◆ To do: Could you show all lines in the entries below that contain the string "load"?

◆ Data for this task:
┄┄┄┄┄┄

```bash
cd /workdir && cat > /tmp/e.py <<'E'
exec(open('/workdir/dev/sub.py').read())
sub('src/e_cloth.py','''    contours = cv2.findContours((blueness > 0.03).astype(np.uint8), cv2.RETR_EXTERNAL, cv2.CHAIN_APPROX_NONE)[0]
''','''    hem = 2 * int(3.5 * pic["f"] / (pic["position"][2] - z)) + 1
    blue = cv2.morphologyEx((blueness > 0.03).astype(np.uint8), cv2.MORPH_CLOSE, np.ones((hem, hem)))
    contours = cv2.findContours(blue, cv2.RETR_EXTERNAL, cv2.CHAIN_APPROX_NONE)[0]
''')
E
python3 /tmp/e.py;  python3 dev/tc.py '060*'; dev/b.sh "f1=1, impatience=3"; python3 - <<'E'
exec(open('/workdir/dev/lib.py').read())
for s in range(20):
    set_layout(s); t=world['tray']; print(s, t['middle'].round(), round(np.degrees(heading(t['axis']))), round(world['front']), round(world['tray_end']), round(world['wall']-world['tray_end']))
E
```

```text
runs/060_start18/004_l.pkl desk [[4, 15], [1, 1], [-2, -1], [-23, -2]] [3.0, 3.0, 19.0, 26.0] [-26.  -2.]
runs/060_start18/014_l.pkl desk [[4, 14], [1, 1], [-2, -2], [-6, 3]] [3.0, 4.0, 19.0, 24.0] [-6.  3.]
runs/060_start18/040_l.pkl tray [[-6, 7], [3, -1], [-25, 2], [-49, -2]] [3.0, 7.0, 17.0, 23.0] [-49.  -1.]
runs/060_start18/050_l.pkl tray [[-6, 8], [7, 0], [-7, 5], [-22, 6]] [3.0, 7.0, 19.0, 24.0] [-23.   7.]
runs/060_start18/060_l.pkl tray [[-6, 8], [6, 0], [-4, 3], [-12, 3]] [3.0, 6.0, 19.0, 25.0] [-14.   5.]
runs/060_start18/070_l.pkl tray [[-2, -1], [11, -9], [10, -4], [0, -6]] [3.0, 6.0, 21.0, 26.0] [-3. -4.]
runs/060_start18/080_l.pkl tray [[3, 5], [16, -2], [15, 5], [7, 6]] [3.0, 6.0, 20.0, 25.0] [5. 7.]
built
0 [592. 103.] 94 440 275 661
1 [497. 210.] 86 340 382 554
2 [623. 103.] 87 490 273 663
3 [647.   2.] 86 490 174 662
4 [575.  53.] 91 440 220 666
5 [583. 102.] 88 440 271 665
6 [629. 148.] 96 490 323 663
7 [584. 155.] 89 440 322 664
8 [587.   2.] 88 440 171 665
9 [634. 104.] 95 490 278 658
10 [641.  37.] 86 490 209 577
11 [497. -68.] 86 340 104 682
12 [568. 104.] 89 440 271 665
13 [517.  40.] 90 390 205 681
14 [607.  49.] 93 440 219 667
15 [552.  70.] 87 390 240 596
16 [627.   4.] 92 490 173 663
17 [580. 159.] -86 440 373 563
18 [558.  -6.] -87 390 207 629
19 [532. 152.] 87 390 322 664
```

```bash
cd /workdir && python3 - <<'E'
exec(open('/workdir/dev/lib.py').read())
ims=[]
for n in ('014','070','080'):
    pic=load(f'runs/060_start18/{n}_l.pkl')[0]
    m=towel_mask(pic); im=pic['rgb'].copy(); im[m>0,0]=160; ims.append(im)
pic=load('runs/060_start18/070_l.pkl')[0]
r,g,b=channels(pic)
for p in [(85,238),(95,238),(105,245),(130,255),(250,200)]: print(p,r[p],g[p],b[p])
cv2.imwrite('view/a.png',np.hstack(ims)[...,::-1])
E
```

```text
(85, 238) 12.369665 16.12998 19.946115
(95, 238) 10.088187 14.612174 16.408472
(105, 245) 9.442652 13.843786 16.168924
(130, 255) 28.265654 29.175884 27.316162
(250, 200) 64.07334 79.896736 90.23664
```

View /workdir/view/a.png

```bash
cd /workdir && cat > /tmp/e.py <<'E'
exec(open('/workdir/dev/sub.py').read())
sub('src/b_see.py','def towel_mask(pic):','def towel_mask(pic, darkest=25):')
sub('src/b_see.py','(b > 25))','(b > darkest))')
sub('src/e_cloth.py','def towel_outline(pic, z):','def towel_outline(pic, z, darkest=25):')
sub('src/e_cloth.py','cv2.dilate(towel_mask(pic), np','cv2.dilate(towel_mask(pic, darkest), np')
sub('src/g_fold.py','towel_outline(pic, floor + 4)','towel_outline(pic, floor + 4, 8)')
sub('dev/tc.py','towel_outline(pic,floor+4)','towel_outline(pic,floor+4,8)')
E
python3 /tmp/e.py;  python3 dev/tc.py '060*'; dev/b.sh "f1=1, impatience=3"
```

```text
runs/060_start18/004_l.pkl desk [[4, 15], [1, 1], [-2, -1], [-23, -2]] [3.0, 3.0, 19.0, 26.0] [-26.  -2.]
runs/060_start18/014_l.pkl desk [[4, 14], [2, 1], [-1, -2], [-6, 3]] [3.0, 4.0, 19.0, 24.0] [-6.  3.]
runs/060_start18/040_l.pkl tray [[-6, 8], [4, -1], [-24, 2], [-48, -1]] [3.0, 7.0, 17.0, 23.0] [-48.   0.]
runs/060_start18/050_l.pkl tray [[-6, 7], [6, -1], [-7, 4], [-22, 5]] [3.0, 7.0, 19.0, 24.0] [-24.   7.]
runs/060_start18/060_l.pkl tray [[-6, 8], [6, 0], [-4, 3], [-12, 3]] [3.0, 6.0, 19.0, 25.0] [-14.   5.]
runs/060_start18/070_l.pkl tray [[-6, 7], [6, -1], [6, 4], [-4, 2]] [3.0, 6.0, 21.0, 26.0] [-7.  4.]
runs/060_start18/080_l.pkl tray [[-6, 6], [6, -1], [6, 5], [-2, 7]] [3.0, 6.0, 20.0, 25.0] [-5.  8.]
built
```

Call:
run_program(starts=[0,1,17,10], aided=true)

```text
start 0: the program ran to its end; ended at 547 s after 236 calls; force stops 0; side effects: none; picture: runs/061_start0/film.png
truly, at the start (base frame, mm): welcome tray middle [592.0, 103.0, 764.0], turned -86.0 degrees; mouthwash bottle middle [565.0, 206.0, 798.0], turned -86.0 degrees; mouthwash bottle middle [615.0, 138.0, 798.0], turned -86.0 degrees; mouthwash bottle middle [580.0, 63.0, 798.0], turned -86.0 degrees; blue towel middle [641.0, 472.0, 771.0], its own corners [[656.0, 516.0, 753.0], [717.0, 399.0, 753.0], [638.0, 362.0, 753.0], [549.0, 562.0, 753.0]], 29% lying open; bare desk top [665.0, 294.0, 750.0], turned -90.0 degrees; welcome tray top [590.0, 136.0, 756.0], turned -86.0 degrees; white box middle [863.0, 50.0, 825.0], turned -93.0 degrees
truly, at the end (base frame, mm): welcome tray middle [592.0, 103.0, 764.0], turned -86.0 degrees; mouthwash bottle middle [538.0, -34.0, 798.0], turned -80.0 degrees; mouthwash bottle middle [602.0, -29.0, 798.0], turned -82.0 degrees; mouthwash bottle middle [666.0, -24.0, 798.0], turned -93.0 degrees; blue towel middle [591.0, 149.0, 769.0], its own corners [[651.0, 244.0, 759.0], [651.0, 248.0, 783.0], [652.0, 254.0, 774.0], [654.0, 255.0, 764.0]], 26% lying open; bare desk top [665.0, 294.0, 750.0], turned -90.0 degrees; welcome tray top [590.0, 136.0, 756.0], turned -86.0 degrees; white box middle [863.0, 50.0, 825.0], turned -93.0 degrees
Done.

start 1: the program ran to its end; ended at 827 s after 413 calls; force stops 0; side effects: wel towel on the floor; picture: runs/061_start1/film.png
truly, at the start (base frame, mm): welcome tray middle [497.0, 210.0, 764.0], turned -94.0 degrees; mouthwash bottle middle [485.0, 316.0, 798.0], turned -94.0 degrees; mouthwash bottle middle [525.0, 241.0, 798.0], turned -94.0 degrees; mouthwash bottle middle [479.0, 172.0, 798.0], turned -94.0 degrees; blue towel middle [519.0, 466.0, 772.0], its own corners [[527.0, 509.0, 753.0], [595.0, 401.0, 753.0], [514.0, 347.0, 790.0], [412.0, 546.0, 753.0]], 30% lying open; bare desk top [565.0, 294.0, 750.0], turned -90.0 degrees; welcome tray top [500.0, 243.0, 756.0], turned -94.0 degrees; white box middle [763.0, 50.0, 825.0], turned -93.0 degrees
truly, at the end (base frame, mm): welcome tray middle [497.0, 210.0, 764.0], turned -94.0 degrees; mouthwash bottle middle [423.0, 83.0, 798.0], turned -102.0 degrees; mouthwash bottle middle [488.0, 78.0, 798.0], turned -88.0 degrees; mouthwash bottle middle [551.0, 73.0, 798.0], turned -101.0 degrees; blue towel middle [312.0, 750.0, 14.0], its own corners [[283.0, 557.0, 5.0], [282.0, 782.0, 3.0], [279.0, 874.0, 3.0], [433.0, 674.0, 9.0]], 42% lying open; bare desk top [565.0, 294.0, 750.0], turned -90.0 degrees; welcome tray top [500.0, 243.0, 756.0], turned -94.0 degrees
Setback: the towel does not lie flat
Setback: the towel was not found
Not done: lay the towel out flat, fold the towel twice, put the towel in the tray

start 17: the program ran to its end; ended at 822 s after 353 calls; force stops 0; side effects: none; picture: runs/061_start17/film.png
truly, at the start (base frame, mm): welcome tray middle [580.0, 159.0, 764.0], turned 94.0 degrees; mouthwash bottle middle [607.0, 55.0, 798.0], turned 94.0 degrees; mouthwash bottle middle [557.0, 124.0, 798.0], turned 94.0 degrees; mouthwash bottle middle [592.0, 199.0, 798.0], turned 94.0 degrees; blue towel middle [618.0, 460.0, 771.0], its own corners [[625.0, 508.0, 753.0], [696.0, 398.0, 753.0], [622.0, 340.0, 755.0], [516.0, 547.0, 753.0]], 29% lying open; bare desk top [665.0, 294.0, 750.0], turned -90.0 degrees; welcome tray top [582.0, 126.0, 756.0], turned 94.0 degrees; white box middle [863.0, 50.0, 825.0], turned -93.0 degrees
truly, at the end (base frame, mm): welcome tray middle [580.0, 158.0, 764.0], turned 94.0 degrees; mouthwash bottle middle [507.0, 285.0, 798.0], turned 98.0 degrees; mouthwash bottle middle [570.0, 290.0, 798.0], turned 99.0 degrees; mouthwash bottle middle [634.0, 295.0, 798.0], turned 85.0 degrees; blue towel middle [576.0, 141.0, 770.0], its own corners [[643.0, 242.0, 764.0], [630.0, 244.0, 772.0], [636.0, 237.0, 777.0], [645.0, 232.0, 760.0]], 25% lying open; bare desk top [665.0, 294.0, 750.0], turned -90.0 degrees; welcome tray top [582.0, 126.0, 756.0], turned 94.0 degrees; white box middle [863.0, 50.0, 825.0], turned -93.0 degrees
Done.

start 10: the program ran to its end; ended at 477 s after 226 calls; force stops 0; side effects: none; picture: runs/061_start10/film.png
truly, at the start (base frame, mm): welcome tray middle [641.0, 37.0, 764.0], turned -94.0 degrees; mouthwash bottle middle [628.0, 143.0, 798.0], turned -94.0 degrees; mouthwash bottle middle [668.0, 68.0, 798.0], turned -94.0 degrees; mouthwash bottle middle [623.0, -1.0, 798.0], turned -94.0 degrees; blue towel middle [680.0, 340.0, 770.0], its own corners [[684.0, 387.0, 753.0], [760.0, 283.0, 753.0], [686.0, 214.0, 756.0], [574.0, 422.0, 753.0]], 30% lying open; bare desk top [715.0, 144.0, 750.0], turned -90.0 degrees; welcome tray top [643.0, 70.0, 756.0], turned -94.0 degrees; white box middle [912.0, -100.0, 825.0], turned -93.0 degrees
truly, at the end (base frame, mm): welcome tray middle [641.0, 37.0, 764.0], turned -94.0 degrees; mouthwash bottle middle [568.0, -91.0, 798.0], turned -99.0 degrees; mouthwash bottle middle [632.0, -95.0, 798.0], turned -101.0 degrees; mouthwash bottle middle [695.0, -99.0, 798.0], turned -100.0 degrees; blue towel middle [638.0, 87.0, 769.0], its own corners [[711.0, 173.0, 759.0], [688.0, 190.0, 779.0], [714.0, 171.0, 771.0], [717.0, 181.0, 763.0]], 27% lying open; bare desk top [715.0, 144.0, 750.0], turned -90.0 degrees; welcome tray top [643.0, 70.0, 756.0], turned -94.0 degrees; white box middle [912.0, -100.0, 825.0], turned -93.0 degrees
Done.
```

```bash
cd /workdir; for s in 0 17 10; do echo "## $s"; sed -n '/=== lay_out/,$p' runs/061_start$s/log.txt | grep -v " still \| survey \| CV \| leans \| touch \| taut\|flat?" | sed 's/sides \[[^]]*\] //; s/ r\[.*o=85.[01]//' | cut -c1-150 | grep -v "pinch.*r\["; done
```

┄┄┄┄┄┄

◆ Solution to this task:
    pic=load(f'runs/060_start18/{n}_l.pkl')[0]
pic=load('runs/060_start18/070_l.pkl')[0]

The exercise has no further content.